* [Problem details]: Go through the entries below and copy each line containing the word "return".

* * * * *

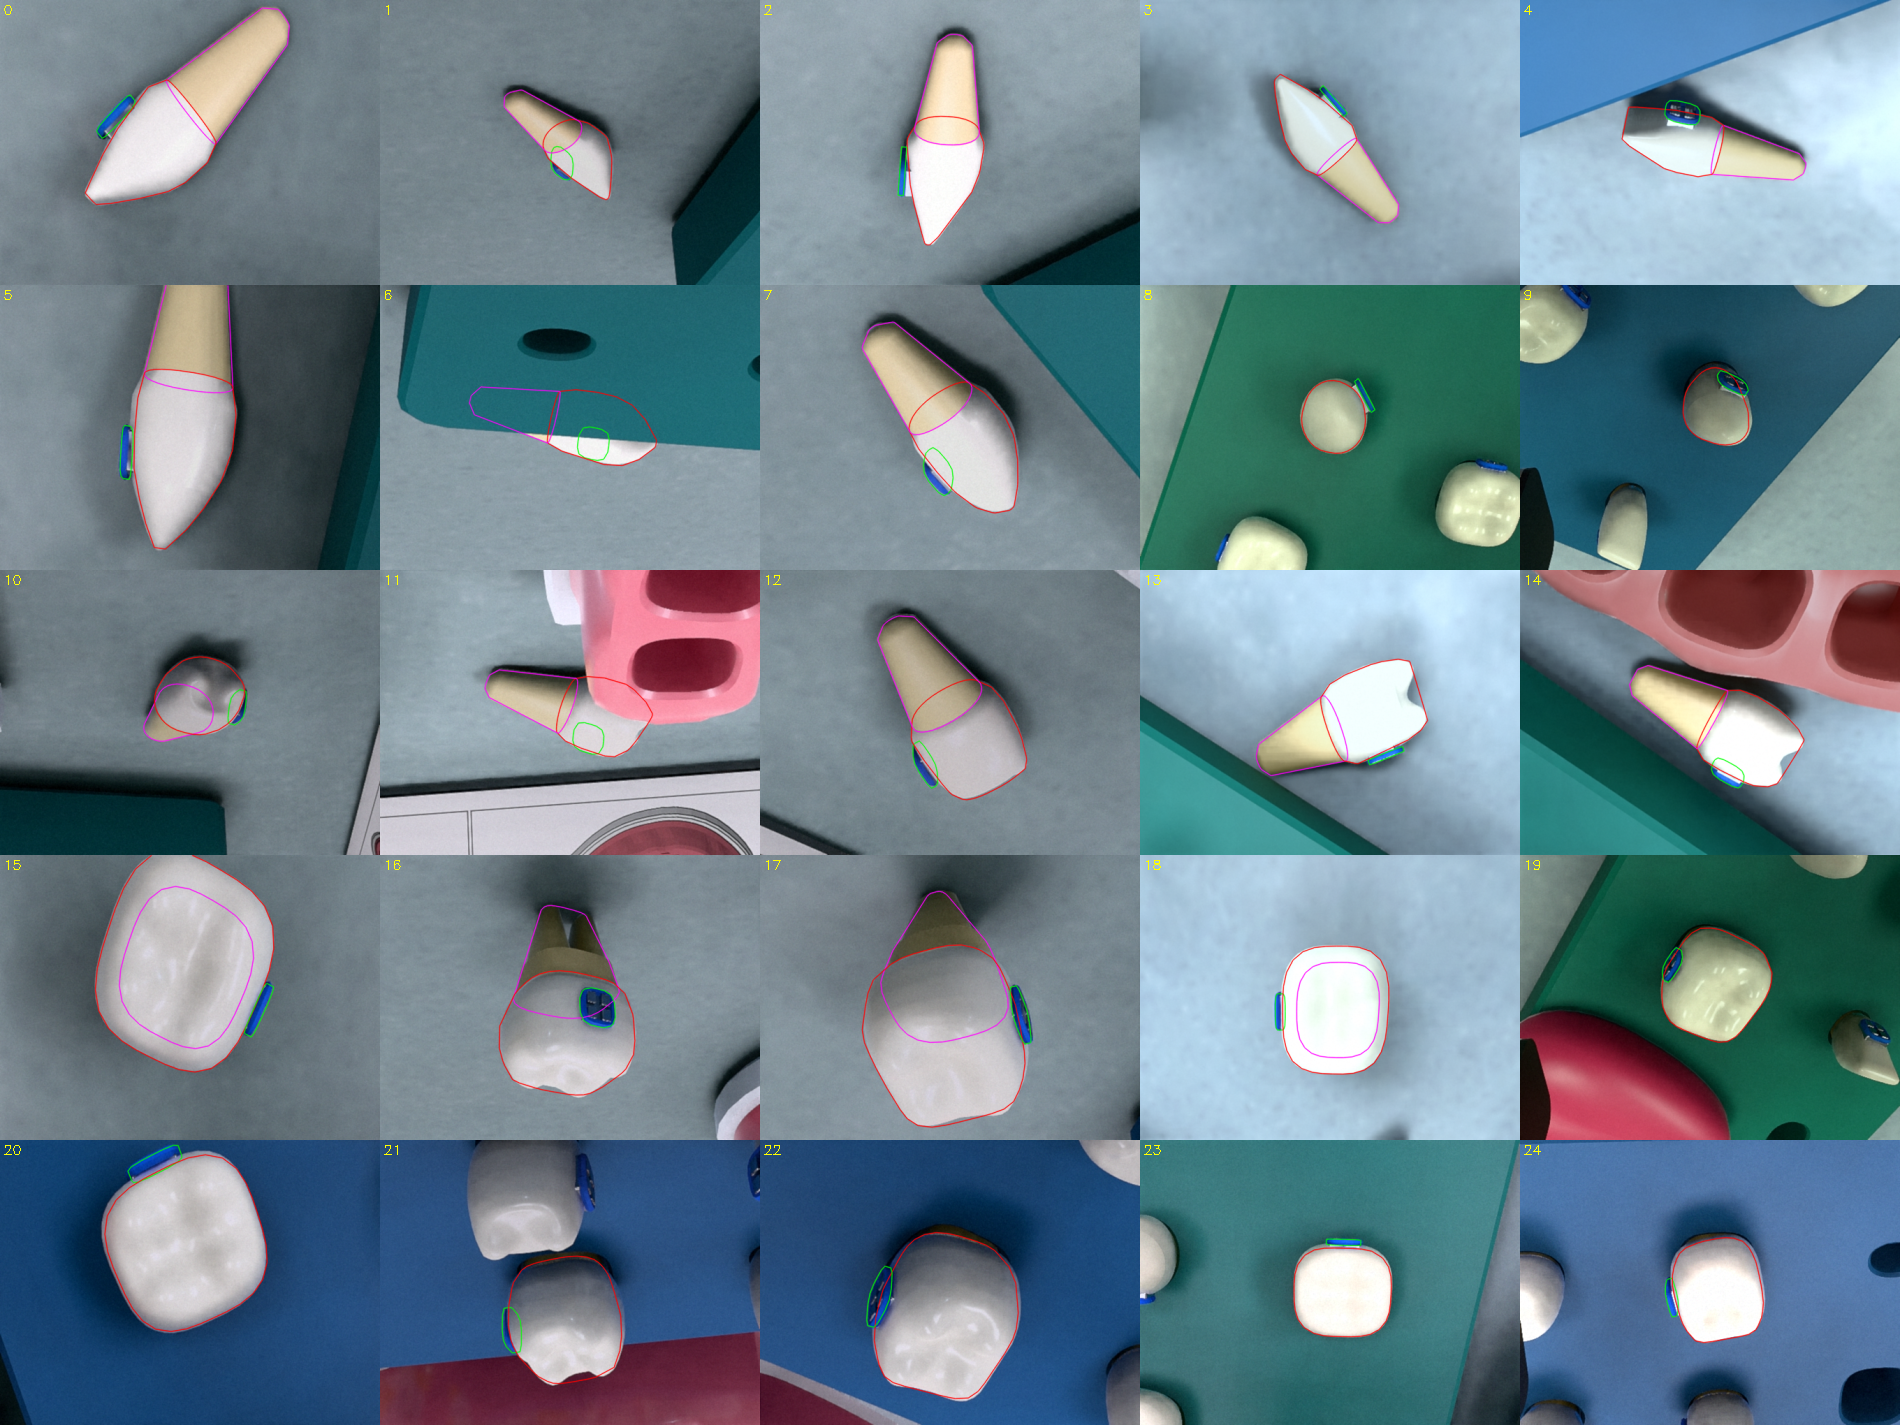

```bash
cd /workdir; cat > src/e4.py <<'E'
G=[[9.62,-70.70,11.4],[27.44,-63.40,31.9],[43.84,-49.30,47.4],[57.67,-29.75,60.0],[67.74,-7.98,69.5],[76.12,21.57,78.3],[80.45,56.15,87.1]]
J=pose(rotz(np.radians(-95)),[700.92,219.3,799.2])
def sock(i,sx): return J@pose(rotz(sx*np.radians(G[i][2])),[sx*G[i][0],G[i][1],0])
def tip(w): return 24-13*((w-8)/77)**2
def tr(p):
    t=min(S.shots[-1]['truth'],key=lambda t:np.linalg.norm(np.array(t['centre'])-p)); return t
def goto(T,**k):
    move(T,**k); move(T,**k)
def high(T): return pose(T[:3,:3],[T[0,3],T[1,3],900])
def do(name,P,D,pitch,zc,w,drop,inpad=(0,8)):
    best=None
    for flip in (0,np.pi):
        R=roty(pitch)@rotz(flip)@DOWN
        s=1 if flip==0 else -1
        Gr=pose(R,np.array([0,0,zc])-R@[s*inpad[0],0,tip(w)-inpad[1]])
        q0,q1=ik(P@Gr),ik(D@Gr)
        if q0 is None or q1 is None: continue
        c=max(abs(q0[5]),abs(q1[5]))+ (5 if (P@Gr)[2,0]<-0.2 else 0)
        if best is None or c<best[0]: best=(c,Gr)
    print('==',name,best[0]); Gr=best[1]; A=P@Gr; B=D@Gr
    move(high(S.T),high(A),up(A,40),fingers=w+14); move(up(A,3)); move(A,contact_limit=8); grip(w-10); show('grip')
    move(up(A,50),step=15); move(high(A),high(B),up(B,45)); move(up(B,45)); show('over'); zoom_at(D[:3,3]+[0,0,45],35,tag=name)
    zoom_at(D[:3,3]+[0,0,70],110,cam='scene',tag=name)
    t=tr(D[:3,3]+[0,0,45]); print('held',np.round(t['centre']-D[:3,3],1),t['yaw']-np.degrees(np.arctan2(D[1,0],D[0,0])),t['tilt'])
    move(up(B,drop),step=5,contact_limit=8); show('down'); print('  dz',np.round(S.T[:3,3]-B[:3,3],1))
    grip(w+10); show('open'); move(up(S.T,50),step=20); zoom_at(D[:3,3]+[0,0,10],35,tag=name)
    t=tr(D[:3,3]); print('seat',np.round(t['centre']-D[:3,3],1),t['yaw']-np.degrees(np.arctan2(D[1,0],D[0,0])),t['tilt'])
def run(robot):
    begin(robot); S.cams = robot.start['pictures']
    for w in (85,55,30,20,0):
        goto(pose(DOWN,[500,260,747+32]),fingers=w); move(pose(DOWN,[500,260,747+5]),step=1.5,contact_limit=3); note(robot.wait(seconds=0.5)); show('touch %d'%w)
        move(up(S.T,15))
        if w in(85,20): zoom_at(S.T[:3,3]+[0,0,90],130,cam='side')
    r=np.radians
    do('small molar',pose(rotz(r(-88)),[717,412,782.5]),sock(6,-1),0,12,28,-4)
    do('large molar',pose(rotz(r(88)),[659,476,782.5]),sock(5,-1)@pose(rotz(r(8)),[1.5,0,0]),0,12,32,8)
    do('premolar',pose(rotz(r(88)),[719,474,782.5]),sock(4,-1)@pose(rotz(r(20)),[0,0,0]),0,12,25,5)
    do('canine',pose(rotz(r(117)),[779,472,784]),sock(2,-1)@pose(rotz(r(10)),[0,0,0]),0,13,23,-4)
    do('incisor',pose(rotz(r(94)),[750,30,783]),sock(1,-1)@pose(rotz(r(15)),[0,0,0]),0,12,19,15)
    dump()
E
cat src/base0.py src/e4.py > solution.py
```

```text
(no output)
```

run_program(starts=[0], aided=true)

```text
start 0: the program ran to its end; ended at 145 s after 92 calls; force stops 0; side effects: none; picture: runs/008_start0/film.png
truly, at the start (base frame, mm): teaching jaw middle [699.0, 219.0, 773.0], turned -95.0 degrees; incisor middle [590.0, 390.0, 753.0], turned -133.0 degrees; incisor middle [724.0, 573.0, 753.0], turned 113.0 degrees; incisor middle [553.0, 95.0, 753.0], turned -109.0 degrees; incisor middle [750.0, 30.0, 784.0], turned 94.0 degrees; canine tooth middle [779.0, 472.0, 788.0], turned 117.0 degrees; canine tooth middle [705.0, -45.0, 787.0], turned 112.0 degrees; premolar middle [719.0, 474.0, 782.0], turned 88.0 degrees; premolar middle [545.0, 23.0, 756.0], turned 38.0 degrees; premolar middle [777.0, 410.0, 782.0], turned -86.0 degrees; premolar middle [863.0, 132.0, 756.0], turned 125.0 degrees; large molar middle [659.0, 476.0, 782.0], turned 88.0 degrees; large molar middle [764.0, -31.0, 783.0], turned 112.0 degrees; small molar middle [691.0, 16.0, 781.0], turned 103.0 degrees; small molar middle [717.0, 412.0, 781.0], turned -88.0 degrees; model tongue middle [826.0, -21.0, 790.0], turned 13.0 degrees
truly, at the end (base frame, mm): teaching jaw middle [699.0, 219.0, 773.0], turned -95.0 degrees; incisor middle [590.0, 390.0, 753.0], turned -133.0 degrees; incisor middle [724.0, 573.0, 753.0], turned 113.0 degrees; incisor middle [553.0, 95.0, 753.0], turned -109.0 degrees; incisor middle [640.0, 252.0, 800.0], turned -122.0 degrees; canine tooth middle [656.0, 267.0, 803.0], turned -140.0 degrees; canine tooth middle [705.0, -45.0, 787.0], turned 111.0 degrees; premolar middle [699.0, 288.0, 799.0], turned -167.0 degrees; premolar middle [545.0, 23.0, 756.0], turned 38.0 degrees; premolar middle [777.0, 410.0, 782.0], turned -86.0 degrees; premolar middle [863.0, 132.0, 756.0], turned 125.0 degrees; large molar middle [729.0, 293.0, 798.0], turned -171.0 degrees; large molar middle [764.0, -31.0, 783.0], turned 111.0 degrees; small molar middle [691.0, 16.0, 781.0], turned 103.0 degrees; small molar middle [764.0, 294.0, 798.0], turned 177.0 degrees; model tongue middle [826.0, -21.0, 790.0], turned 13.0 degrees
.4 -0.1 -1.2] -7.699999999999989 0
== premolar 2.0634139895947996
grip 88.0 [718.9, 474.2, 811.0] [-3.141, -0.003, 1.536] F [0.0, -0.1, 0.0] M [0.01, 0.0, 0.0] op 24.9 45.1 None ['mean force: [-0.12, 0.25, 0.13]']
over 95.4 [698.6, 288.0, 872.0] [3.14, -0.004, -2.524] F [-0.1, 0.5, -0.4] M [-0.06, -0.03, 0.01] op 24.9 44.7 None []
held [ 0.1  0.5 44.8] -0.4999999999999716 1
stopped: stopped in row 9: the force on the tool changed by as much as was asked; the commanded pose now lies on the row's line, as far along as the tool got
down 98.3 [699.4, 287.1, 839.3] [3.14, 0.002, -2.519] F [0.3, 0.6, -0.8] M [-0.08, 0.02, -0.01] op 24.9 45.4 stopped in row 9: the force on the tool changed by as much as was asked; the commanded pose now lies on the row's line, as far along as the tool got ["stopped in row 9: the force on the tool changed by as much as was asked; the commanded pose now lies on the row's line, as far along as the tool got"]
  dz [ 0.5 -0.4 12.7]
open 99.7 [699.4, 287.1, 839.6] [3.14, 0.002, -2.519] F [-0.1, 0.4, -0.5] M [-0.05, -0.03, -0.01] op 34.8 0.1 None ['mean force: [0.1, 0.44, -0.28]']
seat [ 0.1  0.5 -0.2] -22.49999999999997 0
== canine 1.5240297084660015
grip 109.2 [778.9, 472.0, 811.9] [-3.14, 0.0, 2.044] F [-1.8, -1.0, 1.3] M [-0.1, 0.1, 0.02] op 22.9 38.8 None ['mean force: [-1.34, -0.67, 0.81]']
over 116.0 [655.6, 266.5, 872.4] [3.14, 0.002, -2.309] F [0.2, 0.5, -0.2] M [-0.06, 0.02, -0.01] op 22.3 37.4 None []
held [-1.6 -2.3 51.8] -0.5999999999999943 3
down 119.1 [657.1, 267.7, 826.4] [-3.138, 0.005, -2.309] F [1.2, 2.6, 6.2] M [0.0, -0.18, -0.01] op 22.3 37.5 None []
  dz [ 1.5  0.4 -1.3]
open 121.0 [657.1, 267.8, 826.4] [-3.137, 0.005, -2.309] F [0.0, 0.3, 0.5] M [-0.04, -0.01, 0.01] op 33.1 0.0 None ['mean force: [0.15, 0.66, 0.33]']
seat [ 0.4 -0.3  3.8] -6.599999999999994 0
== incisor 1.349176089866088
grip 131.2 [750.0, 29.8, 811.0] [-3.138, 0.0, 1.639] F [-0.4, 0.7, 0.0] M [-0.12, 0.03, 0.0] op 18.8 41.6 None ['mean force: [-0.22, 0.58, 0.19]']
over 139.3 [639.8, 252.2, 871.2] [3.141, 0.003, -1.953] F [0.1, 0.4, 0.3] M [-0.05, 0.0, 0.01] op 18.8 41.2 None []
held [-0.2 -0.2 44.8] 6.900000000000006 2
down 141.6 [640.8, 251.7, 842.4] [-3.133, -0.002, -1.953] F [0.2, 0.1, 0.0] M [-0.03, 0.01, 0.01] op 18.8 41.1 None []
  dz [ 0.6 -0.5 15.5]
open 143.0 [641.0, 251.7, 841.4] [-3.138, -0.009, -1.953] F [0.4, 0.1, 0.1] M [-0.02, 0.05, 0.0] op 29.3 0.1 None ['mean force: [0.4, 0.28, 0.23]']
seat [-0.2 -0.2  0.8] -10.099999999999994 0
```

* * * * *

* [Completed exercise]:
def sock(i,sx): return J@pose(rotz(sx*np.radians(G[i][2])),[sx*G[i][0],G[i][1],0])
def tip(w): return 24-13*((w-8)/77)**2
    t=min(S.shots[-1]['truth'],key=lambda t:np.linalg.norm(np.array(t['centre'])-p)); return t
def high(T): return pose(T[:3,:3],[T[0,3],T[1,3],900])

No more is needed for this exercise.